Product of $T_1$ spaces is $T_1$

Question

I am trying to prove that the product of $T_1$ spaces is also $T_1$. Here is a proof, is it correct?

$\{ X_i \}_{i \in I}$ are T₁ $\Rightarrow$ $\prod_{i \in I} X_i$ is T₁

Proof: Let $\bar{x} = ( x_i ) \neq \bar{y} = (y_i) \in \prod_{i \in I} X_i$

There is an $i_0 \in I$ such that $x_{i_0} \neq y_{i_0} \in X_{i_0}$

$X_{i_0}$ is T₁, so there exists open sets $U_0,V_0 \subseteq X_{i_0}$ such that $x_{i_0} \in U_0 \setminus V_0$, $y_{i_0} \in V_0 \setminus U_0$.
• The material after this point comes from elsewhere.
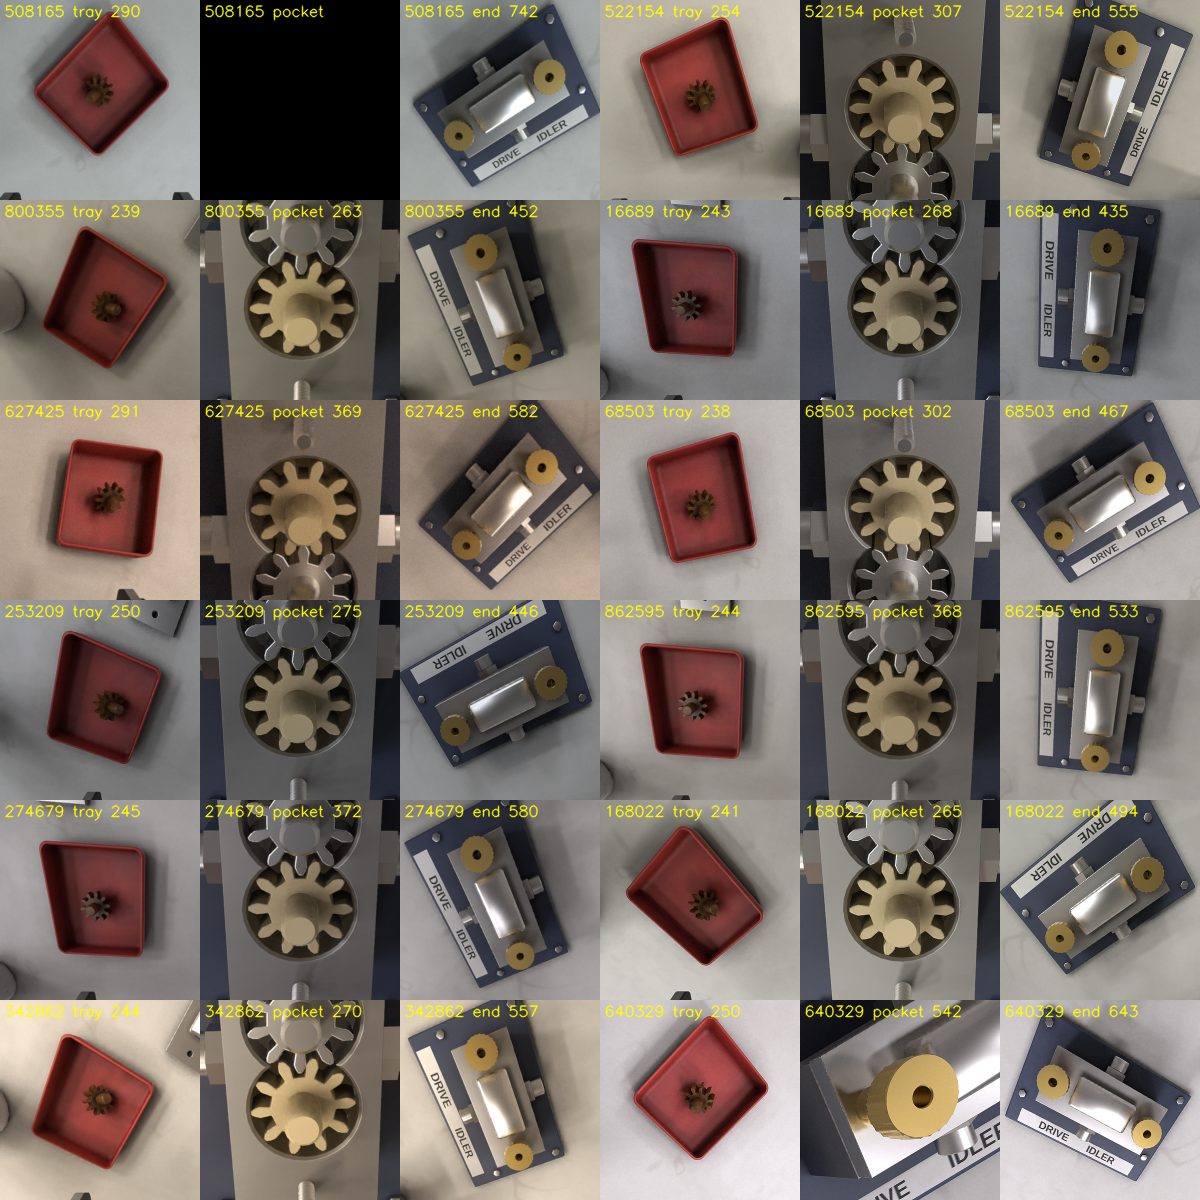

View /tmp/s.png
Define $U,V \subseteq \prod_{i \in I} X_i$: $$U_j = \begin{cases} X_j, &j \neq i_0 \\ U_0, &j = i_0 \end{cases} \qquad V_j = \begin{cases} X_j, &j \neq i_0 \\ V_0, &j = i_0\end{cases}$$

$U,V$ are open in $\prod_{i \in I}X_i$ by definition, and $\bar{x} \in U \setminus V$, $\bar{y} \in V \setminus U$.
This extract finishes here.